Friday, October 14, 2005
Long story short: this is a free country. If you want to see the Matrix, then go watch the Matrix for Christ’s sake. If you want to watch Vin Diesel and Triple Z or whatever, then by God go out and rent Triple Z. But leave James Bond alone. The new film will be an adaptation of author Ian Fleming’s very first installation in the series, Casino Royale. Please don’t ruin a classic.
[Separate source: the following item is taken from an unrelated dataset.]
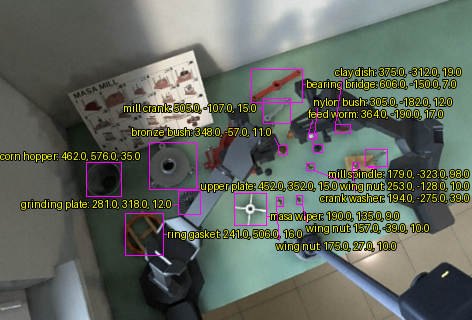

Thursday, October 13, 2005
This week's lock:
Bowling Green -23
Doug Weathers may not know how to spell Buffalo, but he could probably tell you that the Bulls are terrible. Through five games, Buffalo is averaging a mere 6 points per game. On the flip side, Bowling Green is one of the best offesive teams in the nation, racking up 43 points per game. You do the math. Bowling Green by 35.
Sunday, October 09, 2005
Thursday, October 06, 2005
This Week's Lock:
There was a huge bandwagon crash in Nashville last weekend as Vandy reverted to their old ways and blew an opportunity to open the season at 5-0 for the first time since the Swingin' Medallions started playing rap songs. LSU is still pissed about losing to Tennessee, even after drubbing Miss. St. last weekend. LSU by 24.
Tuesday, October 04, 2005
Friday, September 30, 2005
First of all, anyone that didn’t want their taxes cut can be my guest and send a personal check to the federal government in the amount of the difference they’re saved by the rate reductions. If you trust the government to spend your own money so wisely, go ahead and give your money back. Second of all, as a result of the rate reductions, which are giving people more incentives to save, work, and invest, federal revenues are higher than when Clinton left office. Third, entitlement spending on healthcare, welfare, and education has more than DOUBLED under Bush (source=www.omb.gov). Midway through Clinton’s term, the unemployment rate was 5.6% (September, ’95). Any guesses as to what it is right now in September of ‘05? 4.9% (source=bls.gov). So I’m confused, there’s more money in the treasury now, MUCH more of our tax dollars are going to the poor and to education, the black homeownership rate is at its highest level in history, the unemployment rate is lower than Clinton’s average, and yet "this is the worst economy since the Great Depression" - John Kerry, “George Bush hates black people” – Kanye West, and "Bill Clinton was the first black president” – Jesse Jackson. Is there any rationale for these kind of statements? Any actual real facts to back them up? Oh yeah, I forgot, there is one huge fact: George Bush has an “R” next to his name.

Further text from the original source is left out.